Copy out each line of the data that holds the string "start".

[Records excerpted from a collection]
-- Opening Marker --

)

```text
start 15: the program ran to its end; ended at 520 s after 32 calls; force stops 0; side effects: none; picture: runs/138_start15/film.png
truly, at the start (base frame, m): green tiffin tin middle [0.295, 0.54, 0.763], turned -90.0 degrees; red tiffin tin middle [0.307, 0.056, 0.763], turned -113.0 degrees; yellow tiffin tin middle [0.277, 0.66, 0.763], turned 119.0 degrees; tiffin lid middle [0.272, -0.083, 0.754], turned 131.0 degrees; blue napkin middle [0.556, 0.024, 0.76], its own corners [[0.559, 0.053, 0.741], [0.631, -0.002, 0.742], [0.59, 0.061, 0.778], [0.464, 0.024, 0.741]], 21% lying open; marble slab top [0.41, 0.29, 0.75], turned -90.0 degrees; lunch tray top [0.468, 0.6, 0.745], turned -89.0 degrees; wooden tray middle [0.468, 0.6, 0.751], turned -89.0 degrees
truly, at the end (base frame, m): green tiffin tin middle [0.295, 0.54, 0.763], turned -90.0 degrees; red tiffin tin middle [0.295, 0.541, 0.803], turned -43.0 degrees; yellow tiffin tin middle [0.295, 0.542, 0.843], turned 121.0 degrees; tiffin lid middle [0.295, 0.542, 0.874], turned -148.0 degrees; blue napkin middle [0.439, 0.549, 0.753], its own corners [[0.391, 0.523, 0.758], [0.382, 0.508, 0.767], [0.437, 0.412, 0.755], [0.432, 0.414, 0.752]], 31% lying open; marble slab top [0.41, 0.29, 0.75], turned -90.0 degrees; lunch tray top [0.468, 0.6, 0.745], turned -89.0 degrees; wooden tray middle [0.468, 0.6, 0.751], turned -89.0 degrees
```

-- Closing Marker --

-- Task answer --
start 15: the program ran to its end; ended at 520 s after 32 calls; force stops 0; side effects: none; picture: runs/138_start15/film.png
truly, at the start (base frame, m): green tiffin tin middle [0.295, 0.54, 0.763], turned -90.0 degrees; red tiffin tin middle [0.307, 0.056, 0.763], turned -113.0 degrees; yellow tiffin tin middle [0.277, 0.66, 0.763], turned 119.0 degrees; tiffin lid middle [0.272, -0.083, 0.754], turned 131.0 degrees; blue napkin middle [0.556, 0.024, 0.76], its own corners [[0.559, 0.053, 0.741], [0.631, -0.002, 0.742], [0.59, 0.061, 0.778], [0.464, 0.024, 0.741]], 21% lying open; marble slab top [0.41, 0.29, 0.75], turned -90.0 degrees; lunch tray top [0.468, 0.6, 0.745], turned -89.0 degrees; wooden tray middle [0.468, 0.6, 0.751], turned -89.0 degrees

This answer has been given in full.